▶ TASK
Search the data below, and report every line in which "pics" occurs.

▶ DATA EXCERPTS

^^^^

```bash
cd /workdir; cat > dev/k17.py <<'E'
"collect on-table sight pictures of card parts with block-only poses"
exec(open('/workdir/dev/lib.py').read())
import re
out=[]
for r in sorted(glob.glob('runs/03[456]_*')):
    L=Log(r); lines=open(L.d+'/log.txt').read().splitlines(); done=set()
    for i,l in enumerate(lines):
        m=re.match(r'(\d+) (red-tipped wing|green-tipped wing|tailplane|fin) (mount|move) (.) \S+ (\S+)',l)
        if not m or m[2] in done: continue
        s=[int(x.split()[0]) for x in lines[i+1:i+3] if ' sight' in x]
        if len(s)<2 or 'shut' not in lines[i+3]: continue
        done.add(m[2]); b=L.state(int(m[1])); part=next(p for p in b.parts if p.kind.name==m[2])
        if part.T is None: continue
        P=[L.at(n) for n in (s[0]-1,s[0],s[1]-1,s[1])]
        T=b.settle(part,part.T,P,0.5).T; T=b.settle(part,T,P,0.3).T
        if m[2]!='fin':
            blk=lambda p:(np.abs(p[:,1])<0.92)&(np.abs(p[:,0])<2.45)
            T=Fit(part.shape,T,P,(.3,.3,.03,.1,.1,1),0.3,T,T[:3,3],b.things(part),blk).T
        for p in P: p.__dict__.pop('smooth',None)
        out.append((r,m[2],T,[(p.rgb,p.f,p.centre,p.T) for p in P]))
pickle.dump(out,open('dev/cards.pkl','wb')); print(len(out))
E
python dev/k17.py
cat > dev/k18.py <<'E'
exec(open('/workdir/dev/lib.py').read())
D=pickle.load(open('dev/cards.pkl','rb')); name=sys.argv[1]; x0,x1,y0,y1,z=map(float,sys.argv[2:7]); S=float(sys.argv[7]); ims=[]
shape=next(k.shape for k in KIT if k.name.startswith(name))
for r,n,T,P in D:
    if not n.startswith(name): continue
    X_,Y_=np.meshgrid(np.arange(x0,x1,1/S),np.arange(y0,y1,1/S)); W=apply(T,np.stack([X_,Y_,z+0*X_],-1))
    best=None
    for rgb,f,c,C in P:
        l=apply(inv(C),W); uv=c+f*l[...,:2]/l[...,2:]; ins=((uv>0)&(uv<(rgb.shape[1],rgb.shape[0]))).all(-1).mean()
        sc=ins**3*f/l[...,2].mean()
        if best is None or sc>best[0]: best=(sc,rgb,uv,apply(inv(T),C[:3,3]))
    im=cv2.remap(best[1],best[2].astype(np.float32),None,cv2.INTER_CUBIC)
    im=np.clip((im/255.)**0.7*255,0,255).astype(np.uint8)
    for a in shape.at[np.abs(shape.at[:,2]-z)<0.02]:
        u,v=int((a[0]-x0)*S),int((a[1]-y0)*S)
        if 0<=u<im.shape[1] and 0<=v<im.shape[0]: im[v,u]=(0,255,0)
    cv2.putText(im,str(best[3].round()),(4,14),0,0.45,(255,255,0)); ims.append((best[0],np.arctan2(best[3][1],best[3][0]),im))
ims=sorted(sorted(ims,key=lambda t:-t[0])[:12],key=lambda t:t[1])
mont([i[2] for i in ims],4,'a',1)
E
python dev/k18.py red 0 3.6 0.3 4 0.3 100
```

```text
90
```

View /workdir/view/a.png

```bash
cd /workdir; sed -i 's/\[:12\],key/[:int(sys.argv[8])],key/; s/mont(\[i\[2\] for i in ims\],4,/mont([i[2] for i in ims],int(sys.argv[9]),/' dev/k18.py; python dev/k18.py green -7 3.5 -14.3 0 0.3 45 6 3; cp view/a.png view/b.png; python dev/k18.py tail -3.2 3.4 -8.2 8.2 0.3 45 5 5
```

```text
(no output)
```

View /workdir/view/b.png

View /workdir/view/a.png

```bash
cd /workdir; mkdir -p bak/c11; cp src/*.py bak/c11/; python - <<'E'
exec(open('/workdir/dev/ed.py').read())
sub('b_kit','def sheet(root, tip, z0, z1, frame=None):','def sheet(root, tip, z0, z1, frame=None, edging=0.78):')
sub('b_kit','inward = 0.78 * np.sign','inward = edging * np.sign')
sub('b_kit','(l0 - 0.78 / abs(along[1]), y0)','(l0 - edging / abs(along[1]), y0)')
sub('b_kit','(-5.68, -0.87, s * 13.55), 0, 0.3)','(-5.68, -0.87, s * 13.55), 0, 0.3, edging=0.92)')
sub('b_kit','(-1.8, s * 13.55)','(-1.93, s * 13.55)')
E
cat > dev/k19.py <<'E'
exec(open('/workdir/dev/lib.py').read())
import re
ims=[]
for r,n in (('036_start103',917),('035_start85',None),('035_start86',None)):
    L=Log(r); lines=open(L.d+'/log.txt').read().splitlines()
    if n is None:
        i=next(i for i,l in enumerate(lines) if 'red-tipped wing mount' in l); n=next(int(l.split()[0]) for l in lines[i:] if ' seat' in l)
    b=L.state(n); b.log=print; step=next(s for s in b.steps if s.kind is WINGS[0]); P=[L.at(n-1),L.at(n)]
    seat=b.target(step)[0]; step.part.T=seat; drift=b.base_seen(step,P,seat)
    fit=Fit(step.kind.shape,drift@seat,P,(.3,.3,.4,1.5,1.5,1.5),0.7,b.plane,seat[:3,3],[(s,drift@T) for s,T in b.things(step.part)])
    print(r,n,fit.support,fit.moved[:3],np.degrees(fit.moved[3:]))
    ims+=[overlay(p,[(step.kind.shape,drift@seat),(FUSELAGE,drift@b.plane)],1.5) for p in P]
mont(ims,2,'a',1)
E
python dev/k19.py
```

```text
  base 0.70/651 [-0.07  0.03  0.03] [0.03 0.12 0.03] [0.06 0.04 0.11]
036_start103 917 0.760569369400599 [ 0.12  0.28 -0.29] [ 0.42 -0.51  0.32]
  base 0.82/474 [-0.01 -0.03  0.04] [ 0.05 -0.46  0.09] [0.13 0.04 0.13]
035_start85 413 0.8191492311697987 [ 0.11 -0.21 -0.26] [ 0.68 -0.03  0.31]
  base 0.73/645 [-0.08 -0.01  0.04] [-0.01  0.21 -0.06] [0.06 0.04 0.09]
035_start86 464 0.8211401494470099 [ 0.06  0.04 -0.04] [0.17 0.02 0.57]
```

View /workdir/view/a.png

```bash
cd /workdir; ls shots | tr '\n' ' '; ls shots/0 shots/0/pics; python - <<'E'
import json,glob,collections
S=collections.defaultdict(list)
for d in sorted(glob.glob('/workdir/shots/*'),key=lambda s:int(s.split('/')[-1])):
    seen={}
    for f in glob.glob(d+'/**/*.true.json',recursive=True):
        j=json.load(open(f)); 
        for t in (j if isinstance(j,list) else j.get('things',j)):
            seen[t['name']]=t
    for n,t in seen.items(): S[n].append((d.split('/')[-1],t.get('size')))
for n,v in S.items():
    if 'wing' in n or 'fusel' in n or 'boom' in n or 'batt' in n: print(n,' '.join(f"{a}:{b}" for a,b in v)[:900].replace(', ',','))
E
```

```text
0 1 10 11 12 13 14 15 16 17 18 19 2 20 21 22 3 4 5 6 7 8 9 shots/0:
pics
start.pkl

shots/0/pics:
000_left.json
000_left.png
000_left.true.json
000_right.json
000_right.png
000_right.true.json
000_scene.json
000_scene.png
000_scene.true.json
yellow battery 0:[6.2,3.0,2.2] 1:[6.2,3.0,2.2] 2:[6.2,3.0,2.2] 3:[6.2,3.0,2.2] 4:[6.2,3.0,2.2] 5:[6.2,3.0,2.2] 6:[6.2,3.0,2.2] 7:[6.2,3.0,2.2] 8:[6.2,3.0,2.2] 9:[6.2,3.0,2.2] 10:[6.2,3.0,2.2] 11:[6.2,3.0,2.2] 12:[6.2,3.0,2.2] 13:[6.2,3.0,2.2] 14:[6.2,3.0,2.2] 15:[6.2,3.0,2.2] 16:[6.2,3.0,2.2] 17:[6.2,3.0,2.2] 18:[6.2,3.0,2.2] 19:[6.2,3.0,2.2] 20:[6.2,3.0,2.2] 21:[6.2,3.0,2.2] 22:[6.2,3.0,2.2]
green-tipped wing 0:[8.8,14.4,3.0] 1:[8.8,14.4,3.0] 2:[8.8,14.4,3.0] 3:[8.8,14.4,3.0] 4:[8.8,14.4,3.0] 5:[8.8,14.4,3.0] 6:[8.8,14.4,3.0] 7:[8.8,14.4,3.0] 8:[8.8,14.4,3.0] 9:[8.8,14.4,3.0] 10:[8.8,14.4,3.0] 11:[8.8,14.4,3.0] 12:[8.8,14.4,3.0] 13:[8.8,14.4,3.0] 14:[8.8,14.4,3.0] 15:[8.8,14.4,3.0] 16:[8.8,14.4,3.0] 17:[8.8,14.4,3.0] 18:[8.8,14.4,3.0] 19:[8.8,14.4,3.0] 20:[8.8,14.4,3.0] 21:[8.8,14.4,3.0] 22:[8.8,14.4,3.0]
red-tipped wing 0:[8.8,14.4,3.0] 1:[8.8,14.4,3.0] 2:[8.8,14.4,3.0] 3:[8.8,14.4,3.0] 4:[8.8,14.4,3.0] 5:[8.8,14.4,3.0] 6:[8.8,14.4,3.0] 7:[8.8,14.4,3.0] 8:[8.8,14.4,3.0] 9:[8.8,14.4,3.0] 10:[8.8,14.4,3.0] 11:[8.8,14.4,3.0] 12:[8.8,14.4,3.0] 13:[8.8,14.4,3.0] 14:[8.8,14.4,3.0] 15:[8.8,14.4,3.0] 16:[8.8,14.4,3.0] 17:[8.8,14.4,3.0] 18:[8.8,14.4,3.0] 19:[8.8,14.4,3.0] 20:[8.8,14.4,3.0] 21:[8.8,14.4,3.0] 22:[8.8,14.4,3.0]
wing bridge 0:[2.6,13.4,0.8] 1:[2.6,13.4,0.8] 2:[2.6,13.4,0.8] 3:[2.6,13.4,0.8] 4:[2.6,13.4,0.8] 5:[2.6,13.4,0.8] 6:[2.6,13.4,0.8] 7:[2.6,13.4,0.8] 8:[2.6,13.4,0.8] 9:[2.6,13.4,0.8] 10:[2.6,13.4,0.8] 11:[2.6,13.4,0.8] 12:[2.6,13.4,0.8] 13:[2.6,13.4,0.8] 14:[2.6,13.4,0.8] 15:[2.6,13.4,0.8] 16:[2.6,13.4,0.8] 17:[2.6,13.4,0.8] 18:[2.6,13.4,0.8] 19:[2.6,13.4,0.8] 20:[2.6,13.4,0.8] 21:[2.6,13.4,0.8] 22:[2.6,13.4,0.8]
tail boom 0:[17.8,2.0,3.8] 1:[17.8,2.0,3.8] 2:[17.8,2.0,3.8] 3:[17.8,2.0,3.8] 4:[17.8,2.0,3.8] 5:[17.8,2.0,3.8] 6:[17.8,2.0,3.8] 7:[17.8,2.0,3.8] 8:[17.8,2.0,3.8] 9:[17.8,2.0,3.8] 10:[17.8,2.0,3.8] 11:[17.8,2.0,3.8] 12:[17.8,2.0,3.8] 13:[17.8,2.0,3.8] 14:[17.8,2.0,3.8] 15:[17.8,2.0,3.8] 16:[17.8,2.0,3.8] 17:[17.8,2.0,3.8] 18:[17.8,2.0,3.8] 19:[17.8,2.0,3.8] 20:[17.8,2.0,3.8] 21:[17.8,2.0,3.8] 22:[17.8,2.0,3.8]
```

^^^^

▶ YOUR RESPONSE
cd /workdir; ls shots | tr '\n' ' '; ls shots/0 shots/0/pics; python - <<'E'
pics
shots/0/pics:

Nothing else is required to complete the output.